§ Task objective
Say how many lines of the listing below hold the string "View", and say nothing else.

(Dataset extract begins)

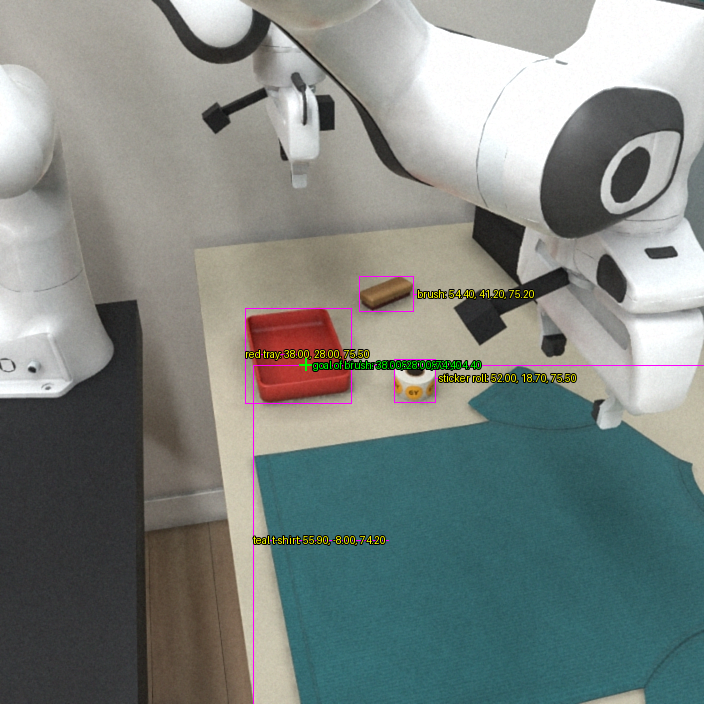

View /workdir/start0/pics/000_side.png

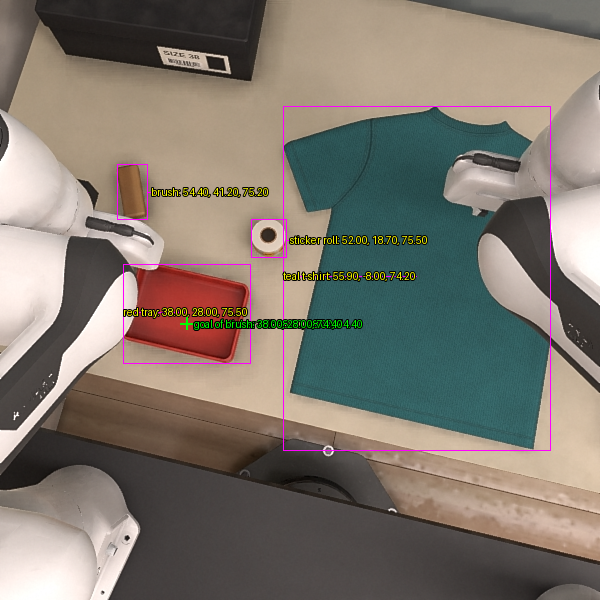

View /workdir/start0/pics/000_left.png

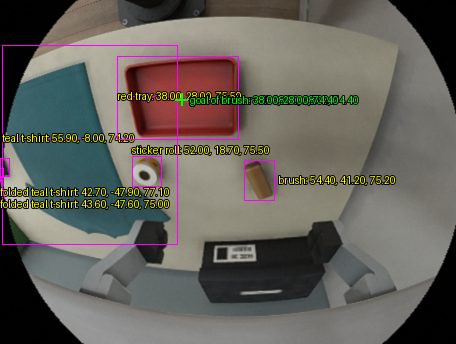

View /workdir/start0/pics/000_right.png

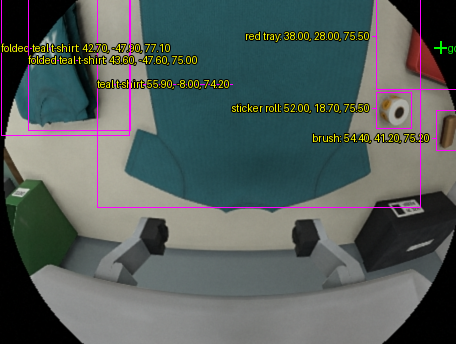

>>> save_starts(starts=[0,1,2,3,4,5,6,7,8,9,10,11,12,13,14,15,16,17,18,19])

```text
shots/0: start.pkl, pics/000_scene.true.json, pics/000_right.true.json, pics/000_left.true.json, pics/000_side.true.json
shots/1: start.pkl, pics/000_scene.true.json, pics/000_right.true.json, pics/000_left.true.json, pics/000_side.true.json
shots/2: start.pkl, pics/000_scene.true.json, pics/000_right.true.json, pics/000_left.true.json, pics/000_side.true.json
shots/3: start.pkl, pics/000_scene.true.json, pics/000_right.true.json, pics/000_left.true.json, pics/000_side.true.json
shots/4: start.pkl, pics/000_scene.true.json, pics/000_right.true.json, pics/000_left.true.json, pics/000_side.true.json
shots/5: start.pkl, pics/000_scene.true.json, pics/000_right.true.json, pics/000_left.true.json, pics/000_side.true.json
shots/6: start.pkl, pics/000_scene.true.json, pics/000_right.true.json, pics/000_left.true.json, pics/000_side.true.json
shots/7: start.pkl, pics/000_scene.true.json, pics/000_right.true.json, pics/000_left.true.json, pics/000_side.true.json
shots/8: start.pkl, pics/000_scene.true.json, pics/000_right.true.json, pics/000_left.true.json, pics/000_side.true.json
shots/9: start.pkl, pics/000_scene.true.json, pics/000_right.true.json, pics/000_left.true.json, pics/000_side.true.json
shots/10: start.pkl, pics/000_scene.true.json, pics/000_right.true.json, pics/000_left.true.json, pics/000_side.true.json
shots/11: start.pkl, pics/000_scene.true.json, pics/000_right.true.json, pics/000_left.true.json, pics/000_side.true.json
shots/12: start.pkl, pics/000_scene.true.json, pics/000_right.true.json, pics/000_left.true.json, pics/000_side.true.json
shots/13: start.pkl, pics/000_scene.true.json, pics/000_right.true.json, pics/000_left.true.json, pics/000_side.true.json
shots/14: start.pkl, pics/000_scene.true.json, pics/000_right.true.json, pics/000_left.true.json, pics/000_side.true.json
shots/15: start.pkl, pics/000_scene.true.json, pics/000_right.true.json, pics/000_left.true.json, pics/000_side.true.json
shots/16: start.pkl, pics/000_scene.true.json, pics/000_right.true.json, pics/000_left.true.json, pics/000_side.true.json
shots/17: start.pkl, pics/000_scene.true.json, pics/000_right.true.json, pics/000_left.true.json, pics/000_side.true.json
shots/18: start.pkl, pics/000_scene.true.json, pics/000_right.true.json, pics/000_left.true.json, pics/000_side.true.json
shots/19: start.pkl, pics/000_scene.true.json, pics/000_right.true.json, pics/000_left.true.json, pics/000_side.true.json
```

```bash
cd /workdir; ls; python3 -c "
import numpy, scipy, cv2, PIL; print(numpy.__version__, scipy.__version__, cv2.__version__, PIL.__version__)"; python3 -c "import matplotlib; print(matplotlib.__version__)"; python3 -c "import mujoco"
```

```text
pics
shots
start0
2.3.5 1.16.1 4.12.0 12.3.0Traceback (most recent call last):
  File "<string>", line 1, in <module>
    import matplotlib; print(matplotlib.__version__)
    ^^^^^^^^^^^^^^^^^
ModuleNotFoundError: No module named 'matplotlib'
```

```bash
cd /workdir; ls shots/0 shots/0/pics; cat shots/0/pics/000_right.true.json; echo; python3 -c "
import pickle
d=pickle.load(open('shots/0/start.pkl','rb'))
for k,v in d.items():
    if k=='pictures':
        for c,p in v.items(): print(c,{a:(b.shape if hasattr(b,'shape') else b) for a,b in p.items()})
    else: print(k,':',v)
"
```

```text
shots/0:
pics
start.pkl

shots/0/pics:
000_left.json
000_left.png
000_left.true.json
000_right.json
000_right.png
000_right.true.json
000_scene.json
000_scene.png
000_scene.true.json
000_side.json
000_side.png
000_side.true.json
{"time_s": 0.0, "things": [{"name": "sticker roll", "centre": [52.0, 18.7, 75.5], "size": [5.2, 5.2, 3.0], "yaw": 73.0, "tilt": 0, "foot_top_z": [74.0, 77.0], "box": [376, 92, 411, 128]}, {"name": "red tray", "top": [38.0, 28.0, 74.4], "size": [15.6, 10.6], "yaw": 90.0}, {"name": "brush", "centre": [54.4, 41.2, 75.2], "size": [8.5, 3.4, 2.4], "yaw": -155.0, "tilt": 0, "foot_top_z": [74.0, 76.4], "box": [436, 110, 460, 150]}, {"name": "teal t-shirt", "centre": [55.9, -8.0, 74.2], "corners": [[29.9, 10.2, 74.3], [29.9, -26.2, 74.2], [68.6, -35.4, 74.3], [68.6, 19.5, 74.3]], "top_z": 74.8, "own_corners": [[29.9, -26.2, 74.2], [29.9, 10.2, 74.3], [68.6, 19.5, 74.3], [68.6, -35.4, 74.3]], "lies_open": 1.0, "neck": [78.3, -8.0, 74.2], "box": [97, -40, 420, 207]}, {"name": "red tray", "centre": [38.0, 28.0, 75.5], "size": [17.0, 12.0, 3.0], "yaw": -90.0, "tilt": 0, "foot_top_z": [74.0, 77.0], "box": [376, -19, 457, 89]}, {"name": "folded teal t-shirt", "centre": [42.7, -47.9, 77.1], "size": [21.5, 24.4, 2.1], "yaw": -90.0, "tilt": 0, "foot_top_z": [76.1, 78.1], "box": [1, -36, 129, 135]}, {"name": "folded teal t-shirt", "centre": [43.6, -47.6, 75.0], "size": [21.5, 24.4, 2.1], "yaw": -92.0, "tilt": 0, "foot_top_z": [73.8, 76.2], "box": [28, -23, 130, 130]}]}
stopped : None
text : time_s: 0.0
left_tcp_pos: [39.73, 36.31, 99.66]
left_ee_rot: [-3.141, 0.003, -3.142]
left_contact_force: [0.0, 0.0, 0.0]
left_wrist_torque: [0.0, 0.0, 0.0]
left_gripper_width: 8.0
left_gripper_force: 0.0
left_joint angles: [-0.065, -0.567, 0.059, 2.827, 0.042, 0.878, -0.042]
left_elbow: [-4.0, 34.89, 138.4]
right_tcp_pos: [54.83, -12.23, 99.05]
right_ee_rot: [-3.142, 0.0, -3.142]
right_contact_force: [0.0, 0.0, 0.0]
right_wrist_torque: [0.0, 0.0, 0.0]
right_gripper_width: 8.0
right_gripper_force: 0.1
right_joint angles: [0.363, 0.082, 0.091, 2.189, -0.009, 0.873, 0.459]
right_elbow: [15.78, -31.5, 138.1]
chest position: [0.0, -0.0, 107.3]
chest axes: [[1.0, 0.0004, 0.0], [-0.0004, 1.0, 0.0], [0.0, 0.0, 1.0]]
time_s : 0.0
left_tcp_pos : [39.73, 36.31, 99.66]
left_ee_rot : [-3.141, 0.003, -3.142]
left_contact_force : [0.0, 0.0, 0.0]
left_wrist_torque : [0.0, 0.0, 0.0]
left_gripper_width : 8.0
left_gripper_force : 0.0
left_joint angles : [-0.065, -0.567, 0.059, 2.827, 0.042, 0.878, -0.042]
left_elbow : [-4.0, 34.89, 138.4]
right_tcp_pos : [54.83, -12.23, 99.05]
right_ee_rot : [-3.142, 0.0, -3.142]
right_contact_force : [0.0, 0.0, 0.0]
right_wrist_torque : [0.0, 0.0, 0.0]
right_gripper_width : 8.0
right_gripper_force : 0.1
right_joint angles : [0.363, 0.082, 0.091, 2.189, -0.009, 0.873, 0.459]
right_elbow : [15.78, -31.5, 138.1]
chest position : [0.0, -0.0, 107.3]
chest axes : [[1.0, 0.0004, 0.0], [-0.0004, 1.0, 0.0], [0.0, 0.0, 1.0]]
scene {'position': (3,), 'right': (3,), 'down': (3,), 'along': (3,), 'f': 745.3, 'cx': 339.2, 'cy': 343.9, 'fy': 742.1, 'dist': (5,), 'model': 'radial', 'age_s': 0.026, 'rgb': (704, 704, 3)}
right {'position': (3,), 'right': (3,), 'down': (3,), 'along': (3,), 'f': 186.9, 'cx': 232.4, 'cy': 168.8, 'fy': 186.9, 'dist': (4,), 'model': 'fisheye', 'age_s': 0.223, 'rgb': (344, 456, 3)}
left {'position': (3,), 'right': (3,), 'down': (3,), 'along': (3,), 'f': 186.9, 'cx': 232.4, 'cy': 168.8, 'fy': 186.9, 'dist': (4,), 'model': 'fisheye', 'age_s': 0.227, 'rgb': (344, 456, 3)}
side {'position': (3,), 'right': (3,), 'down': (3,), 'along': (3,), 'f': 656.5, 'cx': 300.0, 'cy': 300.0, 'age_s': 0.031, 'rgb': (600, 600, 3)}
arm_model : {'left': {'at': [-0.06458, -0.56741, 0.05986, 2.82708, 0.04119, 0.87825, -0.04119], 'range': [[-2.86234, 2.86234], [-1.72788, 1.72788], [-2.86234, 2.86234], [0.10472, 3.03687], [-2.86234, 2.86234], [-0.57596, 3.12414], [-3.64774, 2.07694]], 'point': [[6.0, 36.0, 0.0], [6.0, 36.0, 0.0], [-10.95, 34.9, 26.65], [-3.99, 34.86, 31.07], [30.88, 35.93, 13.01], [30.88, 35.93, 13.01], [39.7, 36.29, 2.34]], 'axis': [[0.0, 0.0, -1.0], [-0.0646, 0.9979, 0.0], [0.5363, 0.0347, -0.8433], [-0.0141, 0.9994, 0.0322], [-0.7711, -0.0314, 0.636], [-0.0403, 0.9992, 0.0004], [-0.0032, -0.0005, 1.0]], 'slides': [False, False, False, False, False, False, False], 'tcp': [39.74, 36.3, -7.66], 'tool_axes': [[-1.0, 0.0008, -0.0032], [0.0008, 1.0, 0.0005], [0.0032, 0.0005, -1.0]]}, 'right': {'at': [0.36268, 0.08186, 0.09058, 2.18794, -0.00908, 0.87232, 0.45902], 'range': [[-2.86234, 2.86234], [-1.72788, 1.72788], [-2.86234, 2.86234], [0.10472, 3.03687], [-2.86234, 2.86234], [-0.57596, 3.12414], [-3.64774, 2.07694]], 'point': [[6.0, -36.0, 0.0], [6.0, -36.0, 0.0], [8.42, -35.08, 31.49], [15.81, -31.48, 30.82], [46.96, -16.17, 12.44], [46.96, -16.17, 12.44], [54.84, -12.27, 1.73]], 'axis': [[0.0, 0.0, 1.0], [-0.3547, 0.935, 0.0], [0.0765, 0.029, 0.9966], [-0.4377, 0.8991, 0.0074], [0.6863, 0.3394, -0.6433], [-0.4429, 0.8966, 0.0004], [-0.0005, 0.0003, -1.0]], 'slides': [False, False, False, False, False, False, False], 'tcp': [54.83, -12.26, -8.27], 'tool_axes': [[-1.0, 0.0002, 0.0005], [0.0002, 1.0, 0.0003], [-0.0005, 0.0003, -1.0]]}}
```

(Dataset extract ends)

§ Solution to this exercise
3